The Reporter (Vacaville)

Another chair for declarer

- By Phillip Alder

Many years ago, I had a dinner party at my house. When everyone was seated, there was one empty chair, so Max, my male cat, jumped up and sat on it. I thought that was very funny, but one of my guests was horrified.

Yesterday, I gave a quote by famous architect Ludwig Mies van der Rohe, suggesting that a chair is harder to design than a skyscraper. Here is a tough declarer-play problem. How should South have tried to make six spades? West led the heart queen. Declarer won with his ace and cashed the top trumps, learning that he had an unavoidabl­e loser there.

After North’s three-heart transfer bid, South’s jump to four spades was a superaccep­t, promising four-card support, a maximum (he loved all of his aces and kings) and a doubleton somewhere. North bid what he hoped his partner could make.

When the trumps broke 3-1, it looked as though South had an unavoidabl­e loser in each black suit. However, if West had at most two clubs, declarer saw that he might have been able to get home by way of an eliminatio­n and endplay.

After the heart ace and spade aceking, South played the heart king.
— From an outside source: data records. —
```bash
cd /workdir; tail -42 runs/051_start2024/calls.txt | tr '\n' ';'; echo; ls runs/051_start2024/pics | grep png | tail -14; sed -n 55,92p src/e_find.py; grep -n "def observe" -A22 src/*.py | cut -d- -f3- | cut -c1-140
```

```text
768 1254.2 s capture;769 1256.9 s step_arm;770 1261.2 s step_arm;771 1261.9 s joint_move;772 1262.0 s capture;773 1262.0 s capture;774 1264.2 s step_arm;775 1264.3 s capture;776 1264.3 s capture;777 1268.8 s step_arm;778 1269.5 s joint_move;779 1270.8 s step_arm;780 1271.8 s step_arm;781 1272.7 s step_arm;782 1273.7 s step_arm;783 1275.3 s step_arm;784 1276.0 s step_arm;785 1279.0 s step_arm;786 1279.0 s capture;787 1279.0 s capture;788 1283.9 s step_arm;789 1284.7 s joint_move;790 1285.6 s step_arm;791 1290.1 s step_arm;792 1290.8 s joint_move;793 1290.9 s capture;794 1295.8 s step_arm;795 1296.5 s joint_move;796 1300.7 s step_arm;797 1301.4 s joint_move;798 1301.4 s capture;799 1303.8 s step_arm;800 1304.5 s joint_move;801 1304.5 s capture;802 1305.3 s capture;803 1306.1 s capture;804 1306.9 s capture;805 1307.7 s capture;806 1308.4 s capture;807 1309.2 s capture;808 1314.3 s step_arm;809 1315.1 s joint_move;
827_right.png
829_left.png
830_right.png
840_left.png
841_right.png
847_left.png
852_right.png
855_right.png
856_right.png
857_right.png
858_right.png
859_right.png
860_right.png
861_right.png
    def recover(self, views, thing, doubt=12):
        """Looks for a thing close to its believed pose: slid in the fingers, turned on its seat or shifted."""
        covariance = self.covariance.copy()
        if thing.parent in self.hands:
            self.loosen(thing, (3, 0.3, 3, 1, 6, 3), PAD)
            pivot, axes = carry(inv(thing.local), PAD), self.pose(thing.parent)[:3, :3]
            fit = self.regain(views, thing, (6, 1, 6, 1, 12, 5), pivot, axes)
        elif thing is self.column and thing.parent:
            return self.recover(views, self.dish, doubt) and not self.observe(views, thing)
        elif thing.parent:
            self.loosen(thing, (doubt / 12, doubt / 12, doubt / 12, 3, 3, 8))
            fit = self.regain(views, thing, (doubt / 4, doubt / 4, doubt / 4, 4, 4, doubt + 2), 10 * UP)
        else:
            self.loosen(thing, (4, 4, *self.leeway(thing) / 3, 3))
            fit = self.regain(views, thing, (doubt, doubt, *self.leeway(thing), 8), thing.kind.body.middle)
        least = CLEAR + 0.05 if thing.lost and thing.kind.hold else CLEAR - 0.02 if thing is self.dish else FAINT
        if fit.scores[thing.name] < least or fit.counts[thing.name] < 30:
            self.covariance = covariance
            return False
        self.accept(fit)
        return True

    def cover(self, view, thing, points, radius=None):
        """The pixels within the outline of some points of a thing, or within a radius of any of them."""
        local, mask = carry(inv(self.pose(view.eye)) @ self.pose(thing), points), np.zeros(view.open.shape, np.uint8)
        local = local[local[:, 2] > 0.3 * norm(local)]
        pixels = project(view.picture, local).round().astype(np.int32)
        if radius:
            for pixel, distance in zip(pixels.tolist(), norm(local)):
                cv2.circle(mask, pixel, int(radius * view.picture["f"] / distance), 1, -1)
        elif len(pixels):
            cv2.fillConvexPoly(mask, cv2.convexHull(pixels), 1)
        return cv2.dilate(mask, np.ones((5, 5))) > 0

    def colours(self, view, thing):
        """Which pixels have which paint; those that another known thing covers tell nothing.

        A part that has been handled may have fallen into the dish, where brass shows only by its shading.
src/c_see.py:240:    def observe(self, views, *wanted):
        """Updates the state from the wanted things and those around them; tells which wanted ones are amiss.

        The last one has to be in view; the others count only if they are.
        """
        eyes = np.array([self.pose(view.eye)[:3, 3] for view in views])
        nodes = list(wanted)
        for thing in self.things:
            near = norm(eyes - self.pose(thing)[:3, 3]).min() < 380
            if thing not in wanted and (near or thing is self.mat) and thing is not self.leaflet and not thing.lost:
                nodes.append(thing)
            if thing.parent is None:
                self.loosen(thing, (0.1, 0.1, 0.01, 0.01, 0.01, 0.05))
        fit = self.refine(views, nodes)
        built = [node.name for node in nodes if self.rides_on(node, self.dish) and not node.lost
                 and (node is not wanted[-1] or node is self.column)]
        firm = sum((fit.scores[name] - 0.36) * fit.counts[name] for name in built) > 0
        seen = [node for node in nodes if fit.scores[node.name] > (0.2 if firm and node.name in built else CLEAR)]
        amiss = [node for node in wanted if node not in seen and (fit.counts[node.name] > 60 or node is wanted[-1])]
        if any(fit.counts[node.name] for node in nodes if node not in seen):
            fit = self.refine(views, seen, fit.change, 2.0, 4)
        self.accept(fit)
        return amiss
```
Then he had to hope that West couldn’t ruff in until the eliminatio­n was completed. As declarer was assuming that West was short in clubs, he cashed dummy’s three diamond winners before the club ace-king. When that all passed off peacefully, declarer exited with a trump.

Here, West had to return a heart or a diamond. South sluffed dummy’s last club, ruffed in his hand and sat back contentedl­y in his chair.